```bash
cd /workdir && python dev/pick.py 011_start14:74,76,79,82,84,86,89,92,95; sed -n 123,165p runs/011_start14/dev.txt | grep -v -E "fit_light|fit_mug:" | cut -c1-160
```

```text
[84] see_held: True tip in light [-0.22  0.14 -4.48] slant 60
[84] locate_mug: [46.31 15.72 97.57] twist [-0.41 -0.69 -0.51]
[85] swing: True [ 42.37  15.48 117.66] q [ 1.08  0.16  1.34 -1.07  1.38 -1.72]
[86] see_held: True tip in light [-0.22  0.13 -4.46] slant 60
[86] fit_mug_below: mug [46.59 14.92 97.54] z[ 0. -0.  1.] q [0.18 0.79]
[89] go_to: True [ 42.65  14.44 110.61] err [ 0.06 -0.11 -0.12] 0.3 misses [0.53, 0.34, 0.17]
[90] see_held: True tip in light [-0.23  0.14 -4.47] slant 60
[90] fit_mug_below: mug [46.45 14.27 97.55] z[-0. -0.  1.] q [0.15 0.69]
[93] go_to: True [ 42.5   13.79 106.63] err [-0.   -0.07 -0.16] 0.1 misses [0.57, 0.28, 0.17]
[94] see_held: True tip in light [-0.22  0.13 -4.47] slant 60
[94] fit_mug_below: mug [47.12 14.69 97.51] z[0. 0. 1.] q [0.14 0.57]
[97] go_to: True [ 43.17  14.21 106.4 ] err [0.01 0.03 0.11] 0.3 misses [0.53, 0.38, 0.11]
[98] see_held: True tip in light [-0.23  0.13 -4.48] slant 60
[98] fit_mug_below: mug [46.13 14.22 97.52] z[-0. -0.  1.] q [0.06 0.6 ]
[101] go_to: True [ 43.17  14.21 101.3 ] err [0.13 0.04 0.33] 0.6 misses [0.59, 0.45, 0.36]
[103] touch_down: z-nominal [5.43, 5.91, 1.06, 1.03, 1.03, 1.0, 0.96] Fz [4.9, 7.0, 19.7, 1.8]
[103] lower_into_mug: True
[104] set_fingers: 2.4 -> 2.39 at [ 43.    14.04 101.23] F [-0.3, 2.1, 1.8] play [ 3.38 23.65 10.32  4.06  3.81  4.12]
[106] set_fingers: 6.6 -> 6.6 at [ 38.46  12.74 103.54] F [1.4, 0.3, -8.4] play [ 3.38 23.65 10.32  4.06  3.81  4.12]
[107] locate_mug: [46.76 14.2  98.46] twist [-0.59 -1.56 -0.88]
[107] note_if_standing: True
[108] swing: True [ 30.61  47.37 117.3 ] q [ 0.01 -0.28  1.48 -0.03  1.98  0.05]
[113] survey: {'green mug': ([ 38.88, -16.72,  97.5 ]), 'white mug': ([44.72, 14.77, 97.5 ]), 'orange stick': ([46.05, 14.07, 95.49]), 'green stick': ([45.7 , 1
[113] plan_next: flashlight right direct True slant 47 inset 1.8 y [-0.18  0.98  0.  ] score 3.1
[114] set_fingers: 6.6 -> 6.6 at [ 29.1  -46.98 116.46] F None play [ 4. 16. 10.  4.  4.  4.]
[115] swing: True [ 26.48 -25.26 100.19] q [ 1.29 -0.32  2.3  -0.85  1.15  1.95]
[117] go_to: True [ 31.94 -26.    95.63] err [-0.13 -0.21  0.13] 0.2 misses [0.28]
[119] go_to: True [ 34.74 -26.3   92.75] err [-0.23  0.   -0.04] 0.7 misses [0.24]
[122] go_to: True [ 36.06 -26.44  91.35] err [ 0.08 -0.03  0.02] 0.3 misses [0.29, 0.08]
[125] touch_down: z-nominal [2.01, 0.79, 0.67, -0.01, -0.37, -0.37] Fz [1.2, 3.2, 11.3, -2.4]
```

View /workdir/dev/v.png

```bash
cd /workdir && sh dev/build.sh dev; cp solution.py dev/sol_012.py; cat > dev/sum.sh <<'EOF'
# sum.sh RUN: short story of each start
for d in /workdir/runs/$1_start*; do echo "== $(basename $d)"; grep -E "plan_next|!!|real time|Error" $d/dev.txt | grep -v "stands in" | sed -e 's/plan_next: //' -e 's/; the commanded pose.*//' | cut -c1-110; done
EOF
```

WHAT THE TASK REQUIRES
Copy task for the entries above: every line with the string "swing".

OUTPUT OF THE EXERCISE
[85] swing: True [ 42.37  15.48 117.66] q [ 1.08  0.16  1.34 -1.07  1.38 -1.72]
[108] swing: True [ 30.61  47.37 117.3 ] q [ 0.01 -0.28  1.48 -0.03  1.98  0.05]
[115] swing: True [ 26.48 -25.26 100.19] q [ 1.29 -0.32  2.3  -0.85  1.15  1.95]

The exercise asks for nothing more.